Good competition is a motivational enhancement
Good competition is a motivational enhancement

As your brand is all about having a great dining experience. What are the elements that you bring in to give customers’ an everlasting experience?

A meal at A Reverie is comforting and yet gastronomically challenging, the food is simultaneously artisanal and technical, with references to both traditional and avant-garde. We don’t want to be a restaurant that does anything as prosaic as merely feeding people. Instead; we attempt to conjure the history, landscape and soul of culinary evolution from around the globe in a series of thoughtful, attractive plates of food.

For a restaurant to be good; so many pieces have to come together and our restaurant is a three dimensional, fully sensual, repeat artistic performance every day. 

You have hosted likes of Vijay Mallya, Hrithik Rohan, Celebrity Chef Raymond Blanc, Yuvraj Singh and Farah Ali, Sussanne  Khan, Sushmita Sen, Pooja Bedi, amongst many others. How difficult/easy was it for you to host or accommodate them? Tell us about your experiences?

For us, all our diners are VIP and there is no special status given to celebrities (except for often, they have a retinue of their security team). Most of these celebrities over the years have become extremely dear friends and regular patrons. Serving them is in fact far easier, and not because they have higher spending power, but because they truly understand the creative aspects of our culinary philosophy and are less fussy; leaving it to us to serve them whatever we please.  Experience of serving them has been an absolute pleasure and effortless to be honest.

What are the design elements that make ‘A Reverie’ different from other restaurants?

A Reverie has an air of contemporary tropical chic. Behind the intriguing facade, a warm yet professional welcome awaits you. The recent re-design & renovation, this November has only enhanced that further. At first glance, A Reverie is theatrical; deliberately intended to root diners  in “a reverie”

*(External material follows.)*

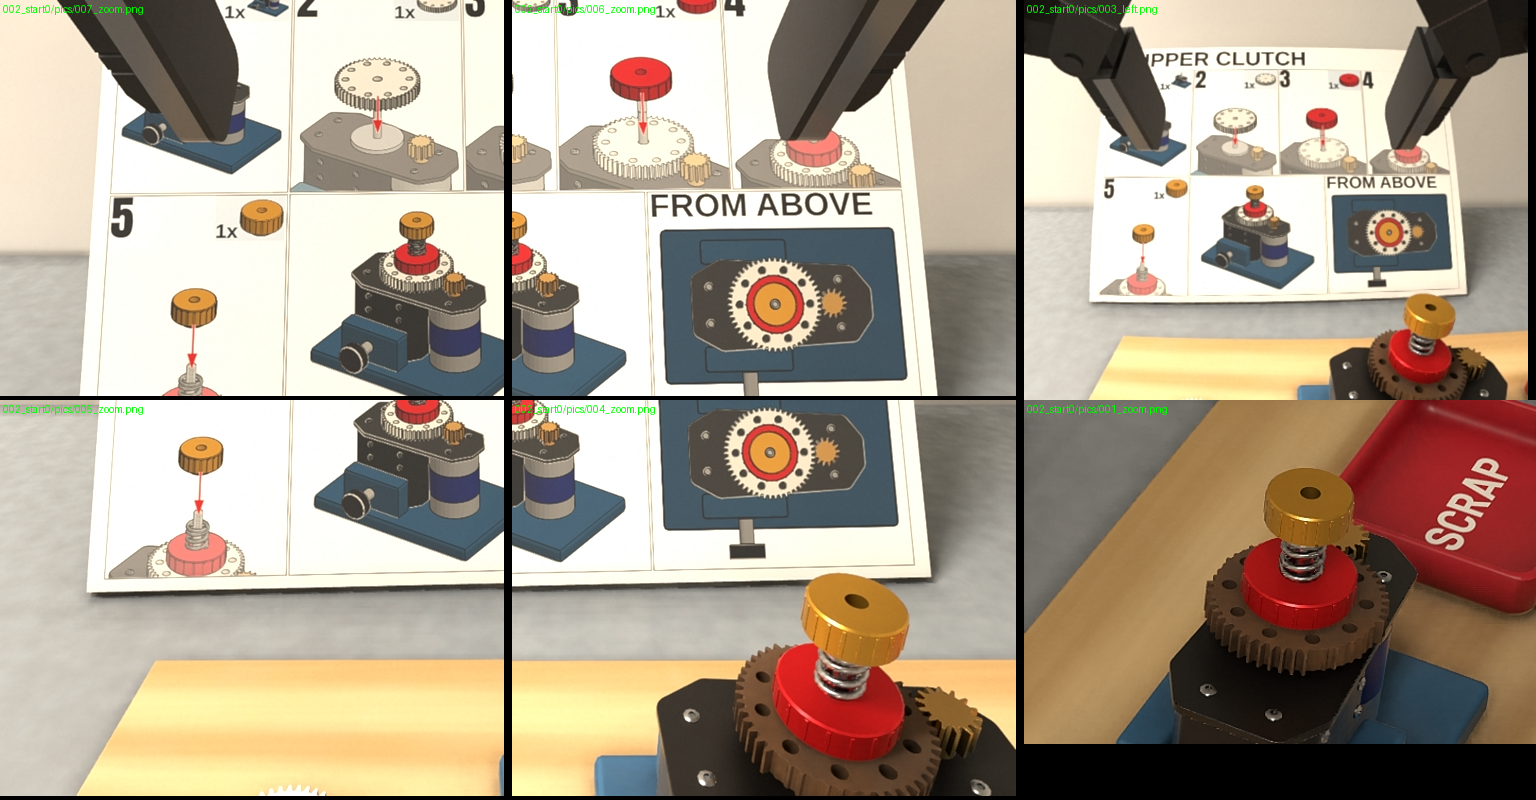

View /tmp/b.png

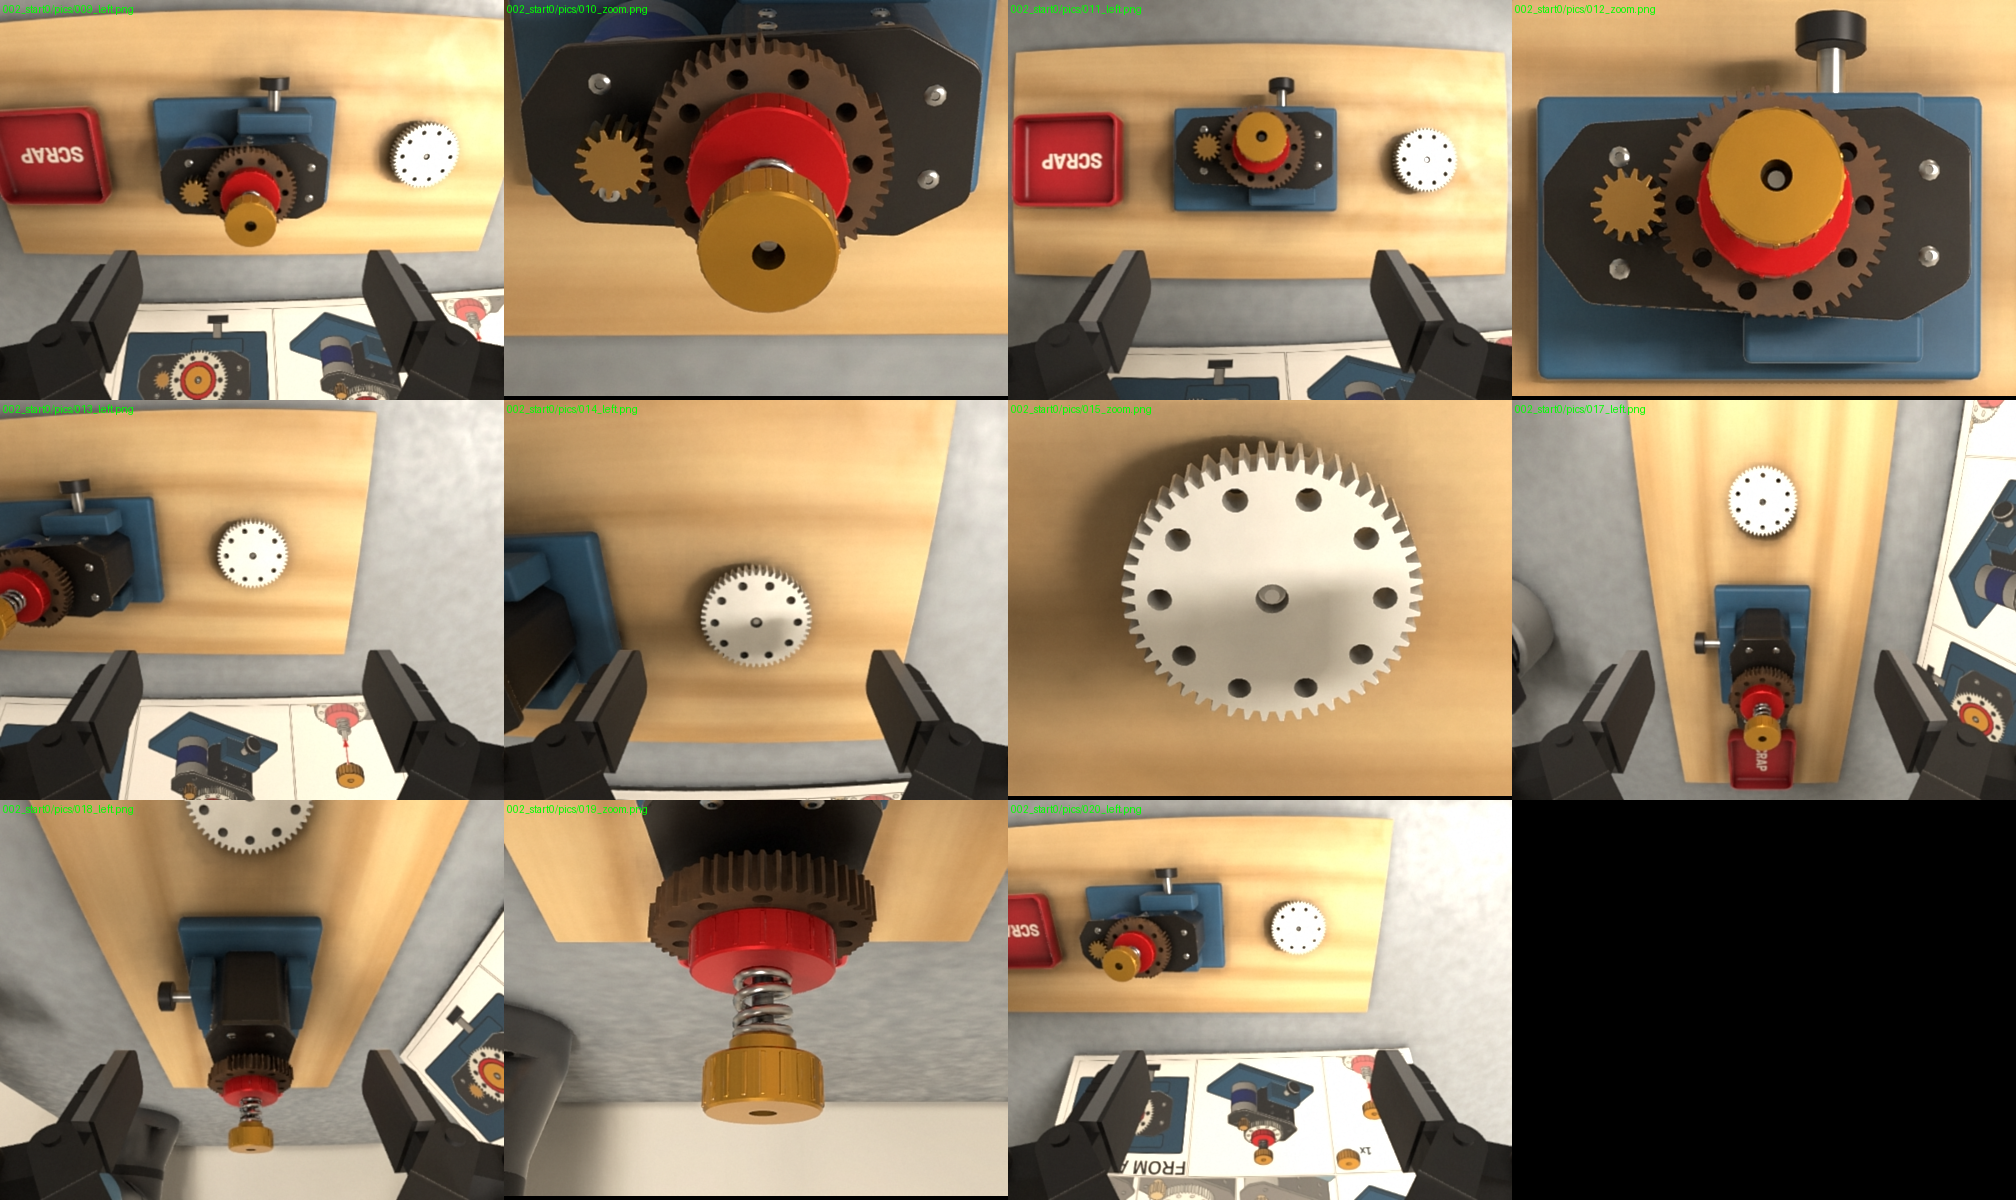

The dining area of the restaurant provides a cohesion that few places can emulate. It is a universe of emotional connections, enriched with the feedback of proximity.

Tell us about your journey in the world of food?

My husband and I were professionally trained in the hospitality business and worked at the finest luxury hotels in the country; had garnered a compelling individual reputation in their respective fields. Since its inception A Reverie instantly became an institution to reckon with; the standards have remained stratospheric and therein began one of the most intriguing stories in modern Goa gastronomy.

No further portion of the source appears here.